I recently visited a not-so-big single-site factory which has been on its lean journey about two years.  In that time they have completed nearly twenty one-week kaizen events, all carefully documented together with the claimed results.  There are fewer than 400 employees on the site and yet it was clear that despite the energetic commitment to lean by its designated champion quite limited progress has been made.  The clue came in the visual management boards.  Almost all the postings were generated by computer (colourful graphs, tables and charts); the few ‘hour-by-hour’ white boards requiring manual updating were not up to date.  One carried a date a month old!  

The visual management boards were really impressive.  One could track from hour-by-hour boards, to weekly boards updated daily, to monthly boards, to an impressive overall corporate reporting board which showed how the kaizen events linked to corporate vision and strategy.  But when the shop floor data is not entirely up to date, can one trust the weekly/monthly, etc. boards?  I fear not.  

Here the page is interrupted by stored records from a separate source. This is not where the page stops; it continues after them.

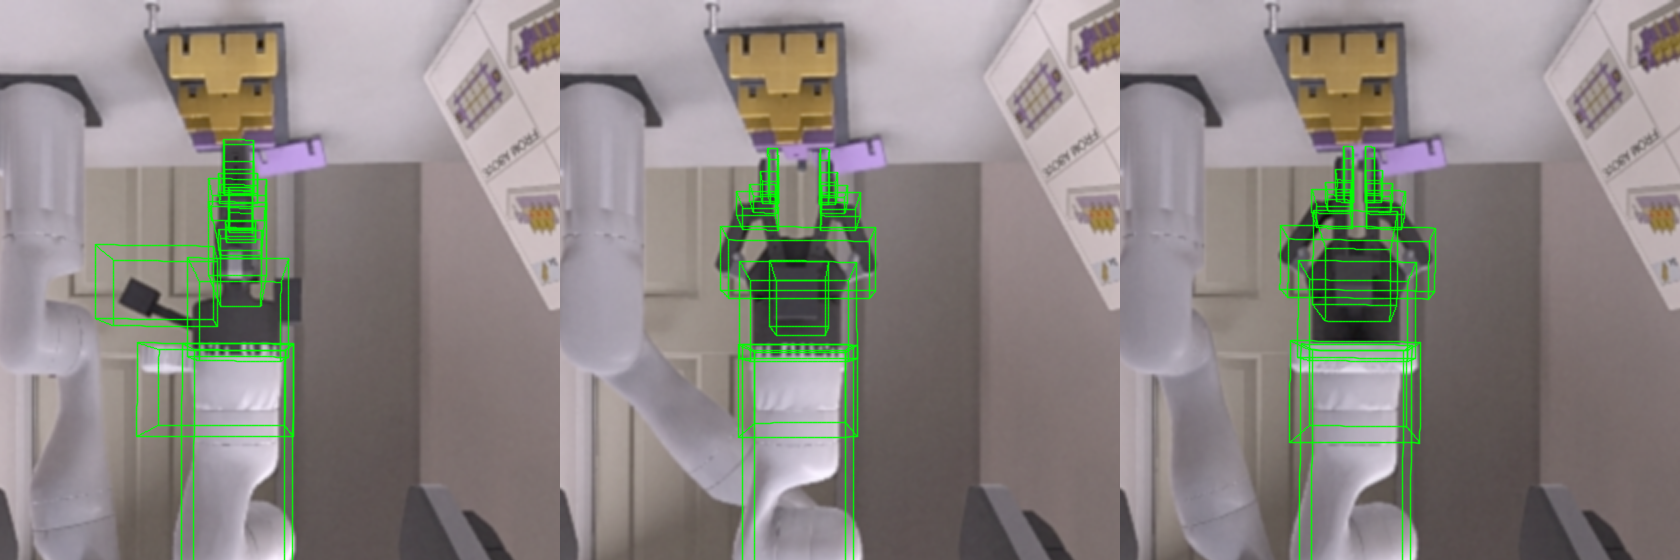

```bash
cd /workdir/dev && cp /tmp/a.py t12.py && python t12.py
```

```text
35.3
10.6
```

Apart from the fact that the data was not up todate, two things troubled me.  Firstly, the visual management boards lacked ‘fingerprints.’  By this I mean that most of the data displayed was neatly printed following processing by computer.  In a workforce where many are functionally illiterate or at least cannot make sense of percentages, these displays probably mean little.  Indeed, they may even alienate.  How much more effective would the displays be if they were handwritten by the people in each work area?  Secondly, I got the impression that flaws were not followed up; rectification seemed to take second place to recording.  To quote David Mann in his book Creating a lean culture, ‘ Visual controls amount only to wallpaper without the discipline to insist they are taken seriously and used as a basis for action.’ 

At first glance this company has done really well.  But, my overall conclusion is that it has moved too quickly and too broadly.  It has two other, smaller factories in other parts of the country.  Kaizen weeks have been initiated there too.  The champion runs from site to site to support them.  Too much effort is going into ‘events’ and visual management and too little into achieving the essential discipline of consistent use of agreed practices and follow-up problem solving.  

I am reminded of a company I visited overseas some years ago.  At the start of every shift, each team leader and his/her team met for ten minutes to review their previous shift and the needs of this shift, noting any difficulties and attending to them as ability and resources allowed. An hour later, a second team met, of the supervisor and his/her team leaders; they dealt with what the first team could not.  Later in the day a third team met, of the manager and his/her supervisors, to attend to difficulties unresolved by the first two teams.  No meeting went longer than 15 minutes.  I was told that sometime in the week, a fourth team met, to deal with problems unresolved by the first three teams. 

 I believe it is this relentless follow up and support which entrenches the ‘thinking people’ essential to effective and sustainable lean.  Nowadays we would call the process ‘standardised work for managers,’ or ‘leader standard work.’  

So, how does this apply to large organisations and systems?  One hundred percent, I say.  We need to be quite specific about paying attention to the detail of getting things right.  We need to deal with the actual and not the general and adopt a zero tolerance towards non-performance.  Each incident of non-performance is simply a fact, not a discipline situation.  Each incident has causes that need to be identified and remedied, starting with those most closely involved and escalated up if they cannot make progress.  By doing this thoroughly in one part of even a large organisation the new way is entrenched and non-performance is no longer tolerated.  Doing it in a wishy-washy way says ‘this is just another flavour of the month.’  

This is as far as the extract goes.